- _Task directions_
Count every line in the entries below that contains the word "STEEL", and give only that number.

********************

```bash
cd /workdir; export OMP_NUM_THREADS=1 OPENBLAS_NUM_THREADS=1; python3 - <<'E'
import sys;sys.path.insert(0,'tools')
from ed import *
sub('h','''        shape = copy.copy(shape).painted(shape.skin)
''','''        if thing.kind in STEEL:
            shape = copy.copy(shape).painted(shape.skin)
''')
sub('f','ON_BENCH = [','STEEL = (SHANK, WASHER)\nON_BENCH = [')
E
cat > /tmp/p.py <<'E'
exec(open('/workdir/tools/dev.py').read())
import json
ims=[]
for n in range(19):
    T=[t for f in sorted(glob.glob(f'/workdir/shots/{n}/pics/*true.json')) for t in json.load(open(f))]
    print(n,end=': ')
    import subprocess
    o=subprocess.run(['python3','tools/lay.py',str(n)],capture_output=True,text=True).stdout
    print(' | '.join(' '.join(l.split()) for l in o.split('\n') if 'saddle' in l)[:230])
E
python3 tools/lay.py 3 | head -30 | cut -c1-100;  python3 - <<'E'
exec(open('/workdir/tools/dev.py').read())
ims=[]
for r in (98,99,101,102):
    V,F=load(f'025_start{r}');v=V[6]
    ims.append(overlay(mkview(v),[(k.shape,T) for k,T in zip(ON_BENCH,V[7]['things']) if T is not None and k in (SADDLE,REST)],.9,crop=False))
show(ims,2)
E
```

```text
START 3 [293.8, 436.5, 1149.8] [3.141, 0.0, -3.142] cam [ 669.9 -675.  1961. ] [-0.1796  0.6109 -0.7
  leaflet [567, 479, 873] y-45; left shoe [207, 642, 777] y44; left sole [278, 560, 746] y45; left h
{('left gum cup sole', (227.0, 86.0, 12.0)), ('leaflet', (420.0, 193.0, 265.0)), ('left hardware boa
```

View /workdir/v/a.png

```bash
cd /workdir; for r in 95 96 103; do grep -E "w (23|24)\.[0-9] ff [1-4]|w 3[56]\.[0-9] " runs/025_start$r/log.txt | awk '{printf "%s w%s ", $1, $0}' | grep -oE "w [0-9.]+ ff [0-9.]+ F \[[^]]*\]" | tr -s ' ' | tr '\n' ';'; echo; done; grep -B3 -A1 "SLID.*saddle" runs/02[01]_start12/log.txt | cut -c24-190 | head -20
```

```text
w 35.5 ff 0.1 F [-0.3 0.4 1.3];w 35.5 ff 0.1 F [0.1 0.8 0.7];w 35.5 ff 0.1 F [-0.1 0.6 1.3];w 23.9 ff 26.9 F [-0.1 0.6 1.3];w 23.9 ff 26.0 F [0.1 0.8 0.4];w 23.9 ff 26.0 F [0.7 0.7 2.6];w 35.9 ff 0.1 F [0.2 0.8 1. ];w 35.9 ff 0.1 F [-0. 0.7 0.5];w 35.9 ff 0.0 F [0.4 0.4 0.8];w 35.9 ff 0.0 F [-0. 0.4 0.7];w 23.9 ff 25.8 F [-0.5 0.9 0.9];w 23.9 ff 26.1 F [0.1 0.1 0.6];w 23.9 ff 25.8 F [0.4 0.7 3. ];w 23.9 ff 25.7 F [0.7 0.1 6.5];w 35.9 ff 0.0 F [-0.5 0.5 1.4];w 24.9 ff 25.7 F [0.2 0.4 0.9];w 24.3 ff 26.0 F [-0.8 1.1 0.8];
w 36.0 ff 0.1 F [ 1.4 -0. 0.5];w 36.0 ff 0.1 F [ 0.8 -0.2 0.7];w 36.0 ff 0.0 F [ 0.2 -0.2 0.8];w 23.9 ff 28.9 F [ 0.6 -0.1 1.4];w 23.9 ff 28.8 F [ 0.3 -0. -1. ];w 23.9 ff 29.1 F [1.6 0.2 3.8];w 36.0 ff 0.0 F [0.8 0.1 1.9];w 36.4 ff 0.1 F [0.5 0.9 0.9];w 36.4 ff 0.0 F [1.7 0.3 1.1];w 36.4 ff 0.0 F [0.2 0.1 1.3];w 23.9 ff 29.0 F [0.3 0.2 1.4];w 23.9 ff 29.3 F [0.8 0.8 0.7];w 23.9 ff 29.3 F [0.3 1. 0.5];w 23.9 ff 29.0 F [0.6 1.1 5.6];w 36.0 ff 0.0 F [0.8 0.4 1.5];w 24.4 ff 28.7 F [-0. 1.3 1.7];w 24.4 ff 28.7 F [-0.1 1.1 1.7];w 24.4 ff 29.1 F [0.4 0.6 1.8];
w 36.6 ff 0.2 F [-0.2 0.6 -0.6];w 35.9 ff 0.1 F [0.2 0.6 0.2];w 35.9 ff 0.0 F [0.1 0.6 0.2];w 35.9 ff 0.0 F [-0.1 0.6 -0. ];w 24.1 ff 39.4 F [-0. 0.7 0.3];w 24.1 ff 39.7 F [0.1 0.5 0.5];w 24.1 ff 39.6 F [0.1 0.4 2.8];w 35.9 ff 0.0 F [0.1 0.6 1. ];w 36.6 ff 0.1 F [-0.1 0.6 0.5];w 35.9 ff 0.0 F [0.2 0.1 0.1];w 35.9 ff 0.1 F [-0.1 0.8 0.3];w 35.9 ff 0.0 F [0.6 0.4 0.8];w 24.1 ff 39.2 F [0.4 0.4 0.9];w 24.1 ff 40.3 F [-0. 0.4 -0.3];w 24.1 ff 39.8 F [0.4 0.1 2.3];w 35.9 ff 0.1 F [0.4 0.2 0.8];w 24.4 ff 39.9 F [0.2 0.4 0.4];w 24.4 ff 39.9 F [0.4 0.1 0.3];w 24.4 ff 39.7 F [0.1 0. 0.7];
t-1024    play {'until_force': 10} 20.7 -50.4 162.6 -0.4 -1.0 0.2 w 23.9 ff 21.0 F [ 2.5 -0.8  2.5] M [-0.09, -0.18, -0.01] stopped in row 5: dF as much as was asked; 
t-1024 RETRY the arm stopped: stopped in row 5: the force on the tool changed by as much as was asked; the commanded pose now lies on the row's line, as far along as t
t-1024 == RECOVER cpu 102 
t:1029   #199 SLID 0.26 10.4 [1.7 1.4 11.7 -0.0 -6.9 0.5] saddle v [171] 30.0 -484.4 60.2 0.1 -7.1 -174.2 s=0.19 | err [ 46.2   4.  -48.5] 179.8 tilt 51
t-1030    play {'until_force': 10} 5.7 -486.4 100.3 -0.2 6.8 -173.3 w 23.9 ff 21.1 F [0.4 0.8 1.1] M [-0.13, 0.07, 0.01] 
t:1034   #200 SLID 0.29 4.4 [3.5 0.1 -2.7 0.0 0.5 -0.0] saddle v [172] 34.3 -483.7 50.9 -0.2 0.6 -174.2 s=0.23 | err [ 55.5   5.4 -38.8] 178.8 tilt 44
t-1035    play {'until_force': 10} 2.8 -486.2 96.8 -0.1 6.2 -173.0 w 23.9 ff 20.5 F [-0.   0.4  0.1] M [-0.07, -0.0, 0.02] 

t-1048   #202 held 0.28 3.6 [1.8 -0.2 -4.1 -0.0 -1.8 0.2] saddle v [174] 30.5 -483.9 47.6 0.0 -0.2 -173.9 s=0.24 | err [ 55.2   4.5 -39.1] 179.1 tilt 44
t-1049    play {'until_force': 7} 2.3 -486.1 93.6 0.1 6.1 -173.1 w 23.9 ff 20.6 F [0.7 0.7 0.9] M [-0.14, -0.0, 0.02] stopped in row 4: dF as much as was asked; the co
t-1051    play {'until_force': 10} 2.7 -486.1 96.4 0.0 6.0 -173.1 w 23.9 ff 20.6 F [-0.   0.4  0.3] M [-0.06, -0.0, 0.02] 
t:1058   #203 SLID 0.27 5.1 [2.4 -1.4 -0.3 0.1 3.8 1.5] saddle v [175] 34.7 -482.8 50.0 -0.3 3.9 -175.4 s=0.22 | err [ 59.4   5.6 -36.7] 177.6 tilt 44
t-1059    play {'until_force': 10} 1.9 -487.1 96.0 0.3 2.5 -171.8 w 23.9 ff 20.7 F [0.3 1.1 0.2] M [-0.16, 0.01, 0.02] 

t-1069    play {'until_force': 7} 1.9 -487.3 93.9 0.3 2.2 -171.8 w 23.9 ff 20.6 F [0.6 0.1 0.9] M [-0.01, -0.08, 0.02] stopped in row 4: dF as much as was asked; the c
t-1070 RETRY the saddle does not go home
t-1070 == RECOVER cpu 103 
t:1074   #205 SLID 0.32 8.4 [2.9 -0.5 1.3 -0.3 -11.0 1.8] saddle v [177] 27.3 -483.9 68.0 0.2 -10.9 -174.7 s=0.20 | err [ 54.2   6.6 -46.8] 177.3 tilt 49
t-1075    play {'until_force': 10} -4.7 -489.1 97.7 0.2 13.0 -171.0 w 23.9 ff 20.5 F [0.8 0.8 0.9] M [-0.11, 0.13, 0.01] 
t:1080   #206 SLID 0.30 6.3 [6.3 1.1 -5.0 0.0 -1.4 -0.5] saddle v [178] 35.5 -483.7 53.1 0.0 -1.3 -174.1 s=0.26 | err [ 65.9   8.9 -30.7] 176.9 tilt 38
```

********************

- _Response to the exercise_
2